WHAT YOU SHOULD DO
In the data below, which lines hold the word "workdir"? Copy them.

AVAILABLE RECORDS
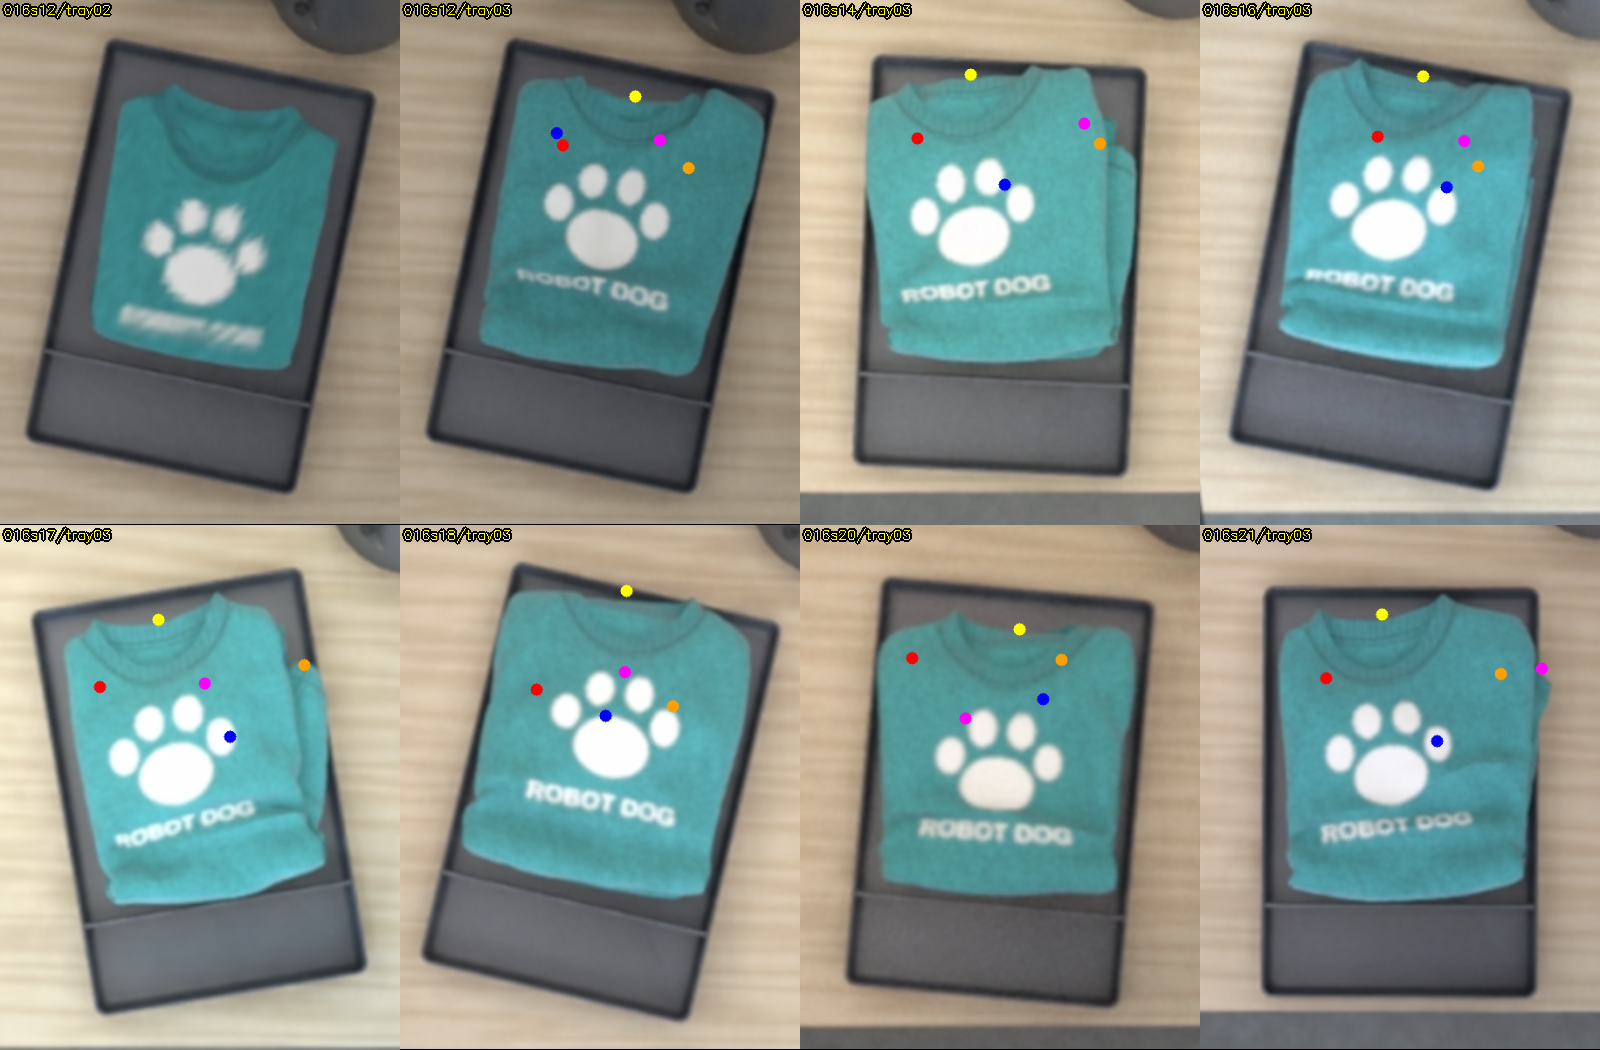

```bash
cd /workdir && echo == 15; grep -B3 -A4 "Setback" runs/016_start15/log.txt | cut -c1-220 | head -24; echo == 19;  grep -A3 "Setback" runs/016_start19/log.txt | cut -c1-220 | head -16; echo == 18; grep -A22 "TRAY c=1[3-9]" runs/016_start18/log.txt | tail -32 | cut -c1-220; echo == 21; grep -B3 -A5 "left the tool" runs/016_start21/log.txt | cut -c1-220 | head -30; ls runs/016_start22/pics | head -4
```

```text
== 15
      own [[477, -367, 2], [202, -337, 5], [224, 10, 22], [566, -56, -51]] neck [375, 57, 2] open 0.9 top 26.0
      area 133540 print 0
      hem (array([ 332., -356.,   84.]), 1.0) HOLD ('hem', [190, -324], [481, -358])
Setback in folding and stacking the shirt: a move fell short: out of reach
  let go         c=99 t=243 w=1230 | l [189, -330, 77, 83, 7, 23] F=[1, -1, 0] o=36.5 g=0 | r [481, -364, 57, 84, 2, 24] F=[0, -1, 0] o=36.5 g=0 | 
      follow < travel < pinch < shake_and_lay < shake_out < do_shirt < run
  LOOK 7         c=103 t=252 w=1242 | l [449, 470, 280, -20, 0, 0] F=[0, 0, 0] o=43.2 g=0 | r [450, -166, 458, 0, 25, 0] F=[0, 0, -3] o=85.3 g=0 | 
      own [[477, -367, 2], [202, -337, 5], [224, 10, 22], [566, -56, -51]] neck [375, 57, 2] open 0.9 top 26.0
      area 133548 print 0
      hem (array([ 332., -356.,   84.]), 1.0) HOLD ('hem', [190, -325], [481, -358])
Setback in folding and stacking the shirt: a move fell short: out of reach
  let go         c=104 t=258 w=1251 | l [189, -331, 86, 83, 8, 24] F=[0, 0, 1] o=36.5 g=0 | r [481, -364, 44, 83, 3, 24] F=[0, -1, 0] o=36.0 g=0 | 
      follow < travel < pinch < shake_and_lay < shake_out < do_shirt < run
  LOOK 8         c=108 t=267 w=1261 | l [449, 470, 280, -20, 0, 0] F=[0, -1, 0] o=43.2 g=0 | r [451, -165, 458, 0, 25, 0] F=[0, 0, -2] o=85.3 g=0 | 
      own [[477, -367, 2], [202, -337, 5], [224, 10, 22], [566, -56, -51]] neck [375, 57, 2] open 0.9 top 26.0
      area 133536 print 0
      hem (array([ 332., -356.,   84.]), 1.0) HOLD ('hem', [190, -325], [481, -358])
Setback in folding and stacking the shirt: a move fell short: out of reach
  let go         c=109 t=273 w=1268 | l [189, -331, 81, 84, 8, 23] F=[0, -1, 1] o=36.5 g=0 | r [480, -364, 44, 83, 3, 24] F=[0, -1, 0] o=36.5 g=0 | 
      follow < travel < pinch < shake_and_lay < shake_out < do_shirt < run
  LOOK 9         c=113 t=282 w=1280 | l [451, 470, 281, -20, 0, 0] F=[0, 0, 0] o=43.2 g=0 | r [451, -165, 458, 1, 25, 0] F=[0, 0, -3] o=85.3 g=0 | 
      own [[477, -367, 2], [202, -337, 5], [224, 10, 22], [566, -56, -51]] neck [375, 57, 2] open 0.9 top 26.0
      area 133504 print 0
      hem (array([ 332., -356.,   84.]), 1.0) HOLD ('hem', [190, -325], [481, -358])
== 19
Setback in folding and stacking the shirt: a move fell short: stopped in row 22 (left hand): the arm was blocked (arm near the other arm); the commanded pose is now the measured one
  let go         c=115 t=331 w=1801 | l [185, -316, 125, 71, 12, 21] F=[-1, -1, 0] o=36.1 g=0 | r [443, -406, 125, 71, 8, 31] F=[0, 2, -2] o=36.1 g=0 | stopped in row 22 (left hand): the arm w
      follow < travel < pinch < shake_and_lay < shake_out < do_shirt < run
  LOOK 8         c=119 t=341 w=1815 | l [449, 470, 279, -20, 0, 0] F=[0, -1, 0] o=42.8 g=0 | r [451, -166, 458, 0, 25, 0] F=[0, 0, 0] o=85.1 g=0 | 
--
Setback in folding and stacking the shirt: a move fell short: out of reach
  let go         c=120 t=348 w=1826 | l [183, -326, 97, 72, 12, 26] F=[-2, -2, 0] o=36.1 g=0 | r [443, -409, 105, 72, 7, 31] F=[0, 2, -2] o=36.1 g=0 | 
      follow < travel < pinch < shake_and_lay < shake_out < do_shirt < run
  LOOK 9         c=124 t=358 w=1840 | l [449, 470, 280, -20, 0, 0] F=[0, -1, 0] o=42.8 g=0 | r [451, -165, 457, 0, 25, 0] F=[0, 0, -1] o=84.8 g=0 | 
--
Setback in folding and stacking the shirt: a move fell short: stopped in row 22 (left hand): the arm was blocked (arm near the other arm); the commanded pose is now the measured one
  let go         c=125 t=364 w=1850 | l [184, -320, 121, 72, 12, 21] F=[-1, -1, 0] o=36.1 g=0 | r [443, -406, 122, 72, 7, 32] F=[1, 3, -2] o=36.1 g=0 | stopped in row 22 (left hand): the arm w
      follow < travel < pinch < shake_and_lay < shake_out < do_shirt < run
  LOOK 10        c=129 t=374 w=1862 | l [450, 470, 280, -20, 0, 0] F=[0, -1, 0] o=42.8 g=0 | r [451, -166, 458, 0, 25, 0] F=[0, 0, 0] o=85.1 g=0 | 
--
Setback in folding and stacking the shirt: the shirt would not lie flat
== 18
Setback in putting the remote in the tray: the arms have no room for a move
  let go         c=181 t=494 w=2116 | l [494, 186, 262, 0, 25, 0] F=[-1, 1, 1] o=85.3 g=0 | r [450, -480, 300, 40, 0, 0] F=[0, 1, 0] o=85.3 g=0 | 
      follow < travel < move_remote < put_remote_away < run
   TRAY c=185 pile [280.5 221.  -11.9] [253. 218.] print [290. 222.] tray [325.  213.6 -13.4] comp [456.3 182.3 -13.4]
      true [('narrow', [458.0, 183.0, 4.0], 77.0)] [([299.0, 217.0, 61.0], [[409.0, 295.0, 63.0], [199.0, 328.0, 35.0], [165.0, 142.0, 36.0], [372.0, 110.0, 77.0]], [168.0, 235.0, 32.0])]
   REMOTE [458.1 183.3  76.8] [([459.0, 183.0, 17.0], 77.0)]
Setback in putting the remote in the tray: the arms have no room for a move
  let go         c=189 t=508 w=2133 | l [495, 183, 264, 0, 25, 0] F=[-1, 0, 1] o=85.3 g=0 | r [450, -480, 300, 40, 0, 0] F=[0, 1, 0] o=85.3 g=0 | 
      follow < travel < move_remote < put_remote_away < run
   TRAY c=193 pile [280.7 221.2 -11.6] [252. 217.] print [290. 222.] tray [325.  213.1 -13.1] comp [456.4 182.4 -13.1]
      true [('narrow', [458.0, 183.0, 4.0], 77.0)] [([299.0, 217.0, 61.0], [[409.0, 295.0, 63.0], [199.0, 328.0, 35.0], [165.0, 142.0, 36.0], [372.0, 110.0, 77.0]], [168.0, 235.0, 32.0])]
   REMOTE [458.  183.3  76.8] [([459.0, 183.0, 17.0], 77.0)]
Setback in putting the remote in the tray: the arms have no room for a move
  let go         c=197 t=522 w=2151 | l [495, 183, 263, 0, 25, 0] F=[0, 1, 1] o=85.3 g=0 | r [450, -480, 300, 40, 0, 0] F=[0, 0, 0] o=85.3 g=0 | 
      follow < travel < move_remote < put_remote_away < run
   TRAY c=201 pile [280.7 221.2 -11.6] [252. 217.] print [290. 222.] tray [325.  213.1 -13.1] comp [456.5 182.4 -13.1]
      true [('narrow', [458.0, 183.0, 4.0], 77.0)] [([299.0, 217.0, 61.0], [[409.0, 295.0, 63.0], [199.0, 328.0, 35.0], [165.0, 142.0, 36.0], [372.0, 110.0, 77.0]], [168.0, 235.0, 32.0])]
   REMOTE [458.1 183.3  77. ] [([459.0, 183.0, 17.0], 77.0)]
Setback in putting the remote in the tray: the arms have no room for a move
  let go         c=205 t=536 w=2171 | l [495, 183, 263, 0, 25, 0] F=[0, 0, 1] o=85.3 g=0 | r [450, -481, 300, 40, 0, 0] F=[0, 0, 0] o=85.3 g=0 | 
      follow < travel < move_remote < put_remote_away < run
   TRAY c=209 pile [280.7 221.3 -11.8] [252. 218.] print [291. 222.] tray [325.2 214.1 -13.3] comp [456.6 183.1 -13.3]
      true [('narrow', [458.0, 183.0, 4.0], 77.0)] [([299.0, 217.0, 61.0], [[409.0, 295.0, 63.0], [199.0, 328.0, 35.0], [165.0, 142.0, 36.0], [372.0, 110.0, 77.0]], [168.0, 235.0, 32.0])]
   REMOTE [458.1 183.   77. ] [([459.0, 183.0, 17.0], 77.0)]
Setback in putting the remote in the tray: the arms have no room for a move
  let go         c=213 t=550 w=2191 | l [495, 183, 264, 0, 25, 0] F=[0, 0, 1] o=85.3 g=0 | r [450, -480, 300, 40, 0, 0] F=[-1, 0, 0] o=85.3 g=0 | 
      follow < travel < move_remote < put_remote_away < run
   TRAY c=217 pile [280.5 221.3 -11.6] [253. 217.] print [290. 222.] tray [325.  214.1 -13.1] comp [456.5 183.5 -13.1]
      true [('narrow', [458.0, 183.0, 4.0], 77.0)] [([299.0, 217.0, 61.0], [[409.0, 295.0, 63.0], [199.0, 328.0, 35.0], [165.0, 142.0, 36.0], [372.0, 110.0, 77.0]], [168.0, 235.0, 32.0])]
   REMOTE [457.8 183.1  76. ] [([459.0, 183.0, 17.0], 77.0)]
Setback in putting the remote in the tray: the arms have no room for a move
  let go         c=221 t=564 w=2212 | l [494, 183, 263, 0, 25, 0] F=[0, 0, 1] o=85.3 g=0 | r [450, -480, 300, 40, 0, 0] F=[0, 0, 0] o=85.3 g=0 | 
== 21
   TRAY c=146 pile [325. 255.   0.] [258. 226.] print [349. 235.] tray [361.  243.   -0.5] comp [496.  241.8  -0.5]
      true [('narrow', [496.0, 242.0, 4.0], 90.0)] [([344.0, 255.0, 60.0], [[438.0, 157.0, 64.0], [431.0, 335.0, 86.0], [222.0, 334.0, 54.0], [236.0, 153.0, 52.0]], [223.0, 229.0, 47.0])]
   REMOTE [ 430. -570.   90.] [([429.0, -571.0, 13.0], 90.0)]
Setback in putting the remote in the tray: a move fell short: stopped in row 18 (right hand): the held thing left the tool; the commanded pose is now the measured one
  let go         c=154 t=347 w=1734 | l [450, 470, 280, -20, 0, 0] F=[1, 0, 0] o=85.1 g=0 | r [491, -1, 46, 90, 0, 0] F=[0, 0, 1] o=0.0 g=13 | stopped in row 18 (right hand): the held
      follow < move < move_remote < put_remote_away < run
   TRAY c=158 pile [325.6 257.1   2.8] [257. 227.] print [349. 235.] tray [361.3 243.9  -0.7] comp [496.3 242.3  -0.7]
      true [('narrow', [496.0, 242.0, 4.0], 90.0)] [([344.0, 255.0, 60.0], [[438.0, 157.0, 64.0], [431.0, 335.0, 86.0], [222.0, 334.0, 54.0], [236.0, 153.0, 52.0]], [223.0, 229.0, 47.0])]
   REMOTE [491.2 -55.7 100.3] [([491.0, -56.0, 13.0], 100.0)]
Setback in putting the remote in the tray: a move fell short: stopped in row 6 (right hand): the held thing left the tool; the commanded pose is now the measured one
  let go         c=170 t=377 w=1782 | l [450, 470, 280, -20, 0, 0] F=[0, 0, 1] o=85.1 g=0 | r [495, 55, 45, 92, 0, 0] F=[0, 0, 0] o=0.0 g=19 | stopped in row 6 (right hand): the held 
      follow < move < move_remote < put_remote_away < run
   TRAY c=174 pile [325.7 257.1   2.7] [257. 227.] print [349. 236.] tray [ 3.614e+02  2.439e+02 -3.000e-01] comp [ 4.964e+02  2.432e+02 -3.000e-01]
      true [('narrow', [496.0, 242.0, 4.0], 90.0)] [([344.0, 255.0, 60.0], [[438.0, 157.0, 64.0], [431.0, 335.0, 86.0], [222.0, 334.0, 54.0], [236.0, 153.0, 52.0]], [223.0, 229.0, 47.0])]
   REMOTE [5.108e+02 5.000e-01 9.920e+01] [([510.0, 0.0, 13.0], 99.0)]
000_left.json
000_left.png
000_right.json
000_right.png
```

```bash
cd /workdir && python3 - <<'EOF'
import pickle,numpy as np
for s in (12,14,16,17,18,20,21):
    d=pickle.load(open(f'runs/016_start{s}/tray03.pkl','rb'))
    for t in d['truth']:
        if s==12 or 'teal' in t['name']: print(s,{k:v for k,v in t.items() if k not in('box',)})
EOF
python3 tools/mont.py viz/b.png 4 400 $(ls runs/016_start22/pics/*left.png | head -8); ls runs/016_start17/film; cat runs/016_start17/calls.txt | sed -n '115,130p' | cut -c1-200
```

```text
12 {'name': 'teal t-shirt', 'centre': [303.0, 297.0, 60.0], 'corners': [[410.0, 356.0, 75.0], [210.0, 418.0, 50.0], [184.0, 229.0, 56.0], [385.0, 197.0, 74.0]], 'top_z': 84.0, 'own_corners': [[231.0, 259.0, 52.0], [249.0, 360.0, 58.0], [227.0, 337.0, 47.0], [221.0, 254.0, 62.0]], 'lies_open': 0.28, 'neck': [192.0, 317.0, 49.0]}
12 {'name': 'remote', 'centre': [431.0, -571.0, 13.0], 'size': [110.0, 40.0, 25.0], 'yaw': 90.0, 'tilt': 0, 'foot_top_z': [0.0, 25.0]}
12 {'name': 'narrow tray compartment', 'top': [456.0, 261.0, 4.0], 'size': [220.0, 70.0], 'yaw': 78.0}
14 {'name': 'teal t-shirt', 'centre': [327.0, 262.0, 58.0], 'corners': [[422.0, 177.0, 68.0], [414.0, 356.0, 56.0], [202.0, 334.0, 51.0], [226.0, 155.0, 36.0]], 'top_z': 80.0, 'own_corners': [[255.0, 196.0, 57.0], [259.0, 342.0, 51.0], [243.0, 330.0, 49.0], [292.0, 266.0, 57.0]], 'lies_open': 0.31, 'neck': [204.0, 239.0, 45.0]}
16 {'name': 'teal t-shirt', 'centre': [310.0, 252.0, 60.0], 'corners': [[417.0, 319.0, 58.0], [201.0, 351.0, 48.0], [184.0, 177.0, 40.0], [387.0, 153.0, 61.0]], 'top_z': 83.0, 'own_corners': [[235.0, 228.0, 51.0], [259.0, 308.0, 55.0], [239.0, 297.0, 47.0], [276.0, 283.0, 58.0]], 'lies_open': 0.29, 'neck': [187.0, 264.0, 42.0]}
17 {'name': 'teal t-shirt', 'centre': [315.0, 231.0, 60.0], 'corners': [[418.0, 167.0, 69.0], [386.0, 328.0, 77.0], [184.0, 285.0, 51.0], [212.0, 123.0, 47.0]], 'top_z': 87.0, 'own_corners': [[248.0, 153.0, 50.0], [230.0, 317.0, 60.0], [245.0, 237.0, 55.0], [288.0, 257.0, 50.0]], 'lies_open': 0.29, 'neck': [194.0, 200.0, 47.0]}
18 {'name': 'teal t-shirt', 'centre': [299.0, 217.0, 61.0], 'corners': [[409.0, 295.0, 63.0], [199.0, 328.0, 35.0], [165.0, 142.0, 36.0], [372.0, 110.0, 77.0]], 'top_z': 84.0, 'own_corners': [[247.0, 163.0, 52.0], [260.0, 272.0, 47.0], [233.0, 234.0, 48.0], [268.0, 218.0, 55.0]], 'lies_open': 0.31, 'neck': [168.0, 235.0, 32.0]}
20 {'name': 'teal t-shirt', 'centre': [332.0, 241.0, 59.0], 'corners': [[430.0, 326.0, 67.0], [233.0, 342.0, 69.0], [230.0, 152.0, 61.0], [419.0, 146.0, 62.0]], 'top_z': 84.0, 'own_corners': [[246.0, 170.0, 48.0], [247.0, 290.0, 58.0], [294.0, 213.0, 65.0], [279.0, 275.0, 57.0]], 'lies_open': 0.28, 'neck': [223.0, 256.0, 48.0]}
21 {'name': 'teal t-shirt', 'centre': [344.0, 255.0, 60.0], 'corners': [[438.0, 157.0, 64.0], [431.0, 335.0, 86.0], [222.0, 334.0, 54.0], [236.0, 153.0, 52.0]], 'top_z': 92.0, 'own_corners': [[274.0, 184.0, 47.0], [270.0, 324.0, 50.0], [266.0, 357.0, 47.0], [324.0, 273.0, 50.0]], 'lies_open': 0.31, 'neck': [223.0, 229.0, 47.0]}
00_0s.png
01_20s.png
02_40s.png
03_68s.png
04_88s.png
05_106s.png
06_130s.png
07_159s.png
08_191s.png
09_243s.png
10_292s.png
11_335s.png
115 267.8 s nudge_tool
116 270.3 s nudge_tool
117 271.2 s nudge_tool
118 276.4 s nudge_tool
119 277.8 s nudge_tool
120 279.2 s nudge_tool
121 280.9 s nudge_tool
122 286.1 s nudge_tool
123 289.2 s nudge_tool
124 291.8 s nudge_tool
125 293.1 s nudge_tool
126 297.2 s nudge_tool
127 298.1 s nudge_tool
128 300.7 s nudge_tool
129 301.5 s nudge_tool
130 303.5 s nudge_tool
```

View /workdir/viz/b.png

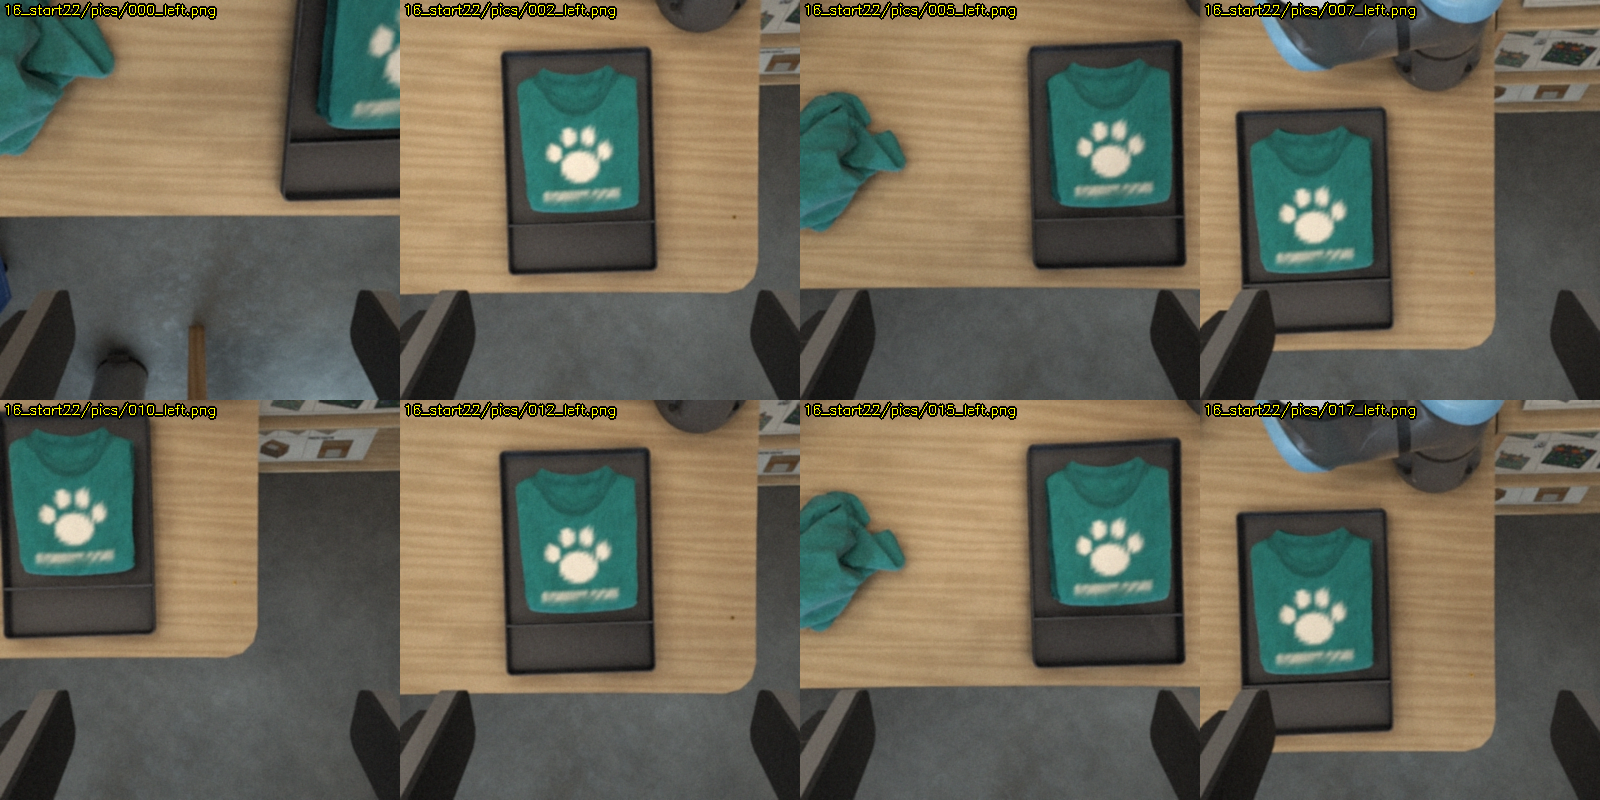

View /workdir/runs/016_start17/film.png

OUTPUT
cd /workdir && echo == 15; grep -B3 -A4 "Setback" runs/016_start15/log.txt | cut -c1-220 | head -24; echo == 19;  grep -A3 "Setback" runs/016_start19/log.txt | cut -c1-220 | head -16; echo == 18; grep -A22 "TRAY c=1[3-9]" runs/016_start18/log.txt | tail -32 | cut -c1-220; echo == 21; grep -B3 -A5 "left the tool" runs/016_start21/log.txt | cut -c1-220 | head -30; ls runs/016_start22/pics | head -4
cd /workdir && python3 - <<'EOF'
View /workdir/viz/b.png
View /workdir/runs/016_start17/film.png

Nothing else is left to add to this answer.